Alfredo Saade, jefe de gabinete del presidente Gustavo Petro, se pronunció sobre la muerte de Miguel Uribe y la seguridad en la actividad política, afirmando que la política “siempre tiene un riesgo”, comparándola con actividades cotidianas como manejar bicicleta. Estas declaraciones han generado rechazo en diversos sectores políticos y sociales del país.

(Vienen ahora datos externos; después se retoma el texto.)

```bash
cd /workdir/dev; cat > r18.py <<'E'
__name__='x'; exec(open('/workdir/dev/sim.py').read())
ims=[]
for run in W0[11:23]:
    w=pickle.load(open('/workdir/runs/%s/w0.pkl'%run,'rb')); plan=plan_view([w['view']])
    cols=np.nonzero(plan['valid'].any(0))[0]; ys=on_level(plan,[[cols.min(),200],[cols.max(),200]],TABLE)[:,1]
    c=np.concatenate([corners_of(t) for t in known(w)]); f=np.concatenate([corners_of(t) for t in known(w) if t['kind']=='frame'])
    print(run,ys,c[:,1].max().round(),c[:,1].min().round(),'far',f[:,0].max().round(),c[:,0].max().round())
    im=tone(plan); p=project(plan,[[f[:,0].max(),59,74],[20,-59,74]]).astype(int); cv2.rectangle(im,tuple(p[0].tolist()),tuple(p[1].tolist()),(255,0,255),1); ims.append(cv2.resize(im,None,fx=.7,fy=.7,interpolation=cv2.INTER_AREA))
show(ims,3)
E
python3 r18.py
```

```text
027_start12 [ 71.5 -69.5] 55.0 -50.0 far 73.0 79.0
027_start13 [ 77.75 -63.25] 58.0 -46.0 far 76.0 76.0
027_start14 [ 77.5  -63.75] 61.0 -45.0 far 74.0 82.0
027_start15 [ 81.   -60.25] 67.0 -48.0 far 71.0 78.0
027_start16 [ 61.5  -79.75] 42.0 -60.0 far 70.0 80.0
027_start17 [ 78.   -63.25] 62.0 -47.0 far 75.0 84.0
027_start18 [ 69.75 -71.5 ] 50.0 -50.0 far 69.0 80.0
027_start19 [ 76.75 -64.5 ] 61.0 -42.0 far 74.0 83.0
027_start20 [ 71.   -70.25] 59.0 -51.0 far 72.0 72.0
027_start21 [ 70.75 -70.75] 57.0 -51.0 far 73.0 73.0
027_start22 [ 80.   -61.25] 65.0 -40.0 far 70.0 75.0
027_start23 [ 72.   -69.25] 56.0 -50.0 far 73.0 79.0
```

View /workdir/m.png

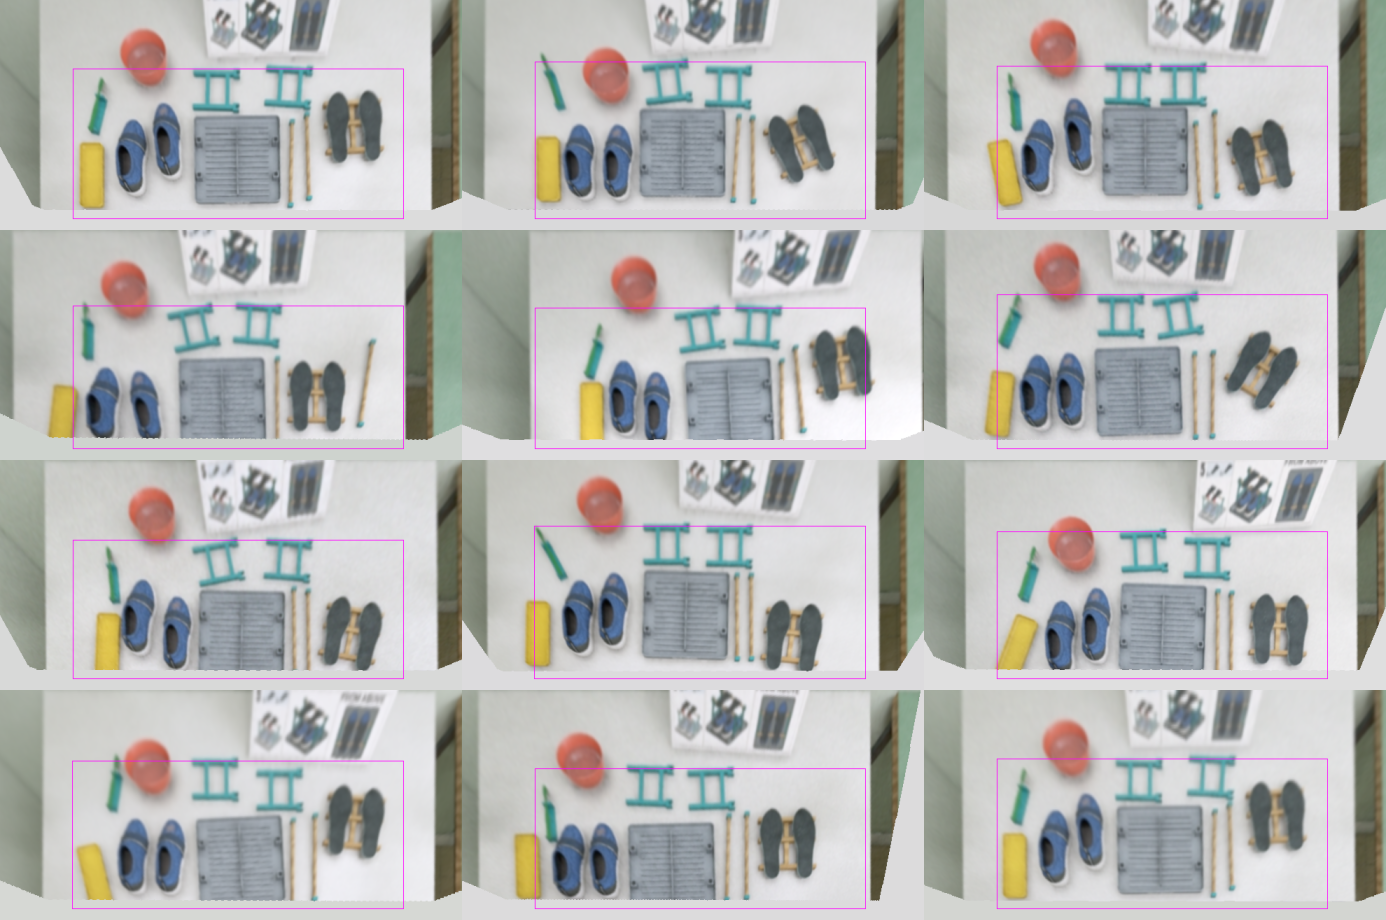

En sus palabras, Saade señaló que Colombia es un país con una historia convulsa de más de 200 años marcada por violencia y luchas políticas, por lo que el riesgo en la actividad pública es inherente. Además, aseguró que el Gobierno mantiene un Consejo de Seguridad Nacional para salvaguardar la vida y la honra de los ciudadanos, especialmente de quienes aspiran a la presidencia.
Sin embargo, varios líderes políticos, analistas y organizaciones civiles han criticado estas afirmaciones, calificándolas de insensibles y minimizadoras frente a la gravedad de los hechos recientes y el contexto de violencia política que atraviesa el país. Para ellos, las palabras de Saade podrían interpretarse como una normalización del riesgo y la violencia que enfrentan los candidatos, lo que podría afectar la percepción pública sobre la seguridad y el compromiso real del gobierno en proteger a sus líderes.
Por su parte, algunos sectores defienden las declaraciones, argumentando que reflejan la realidad compleja y desafiante de la política colombiana y que subrayan la importancia del trabajo del gobierno en temas de seguridad.
La controversia generada pone en evidencia la sensibilidad del tema y la necesidad de fortalecer las garantías para quienes participan en la vida política del país.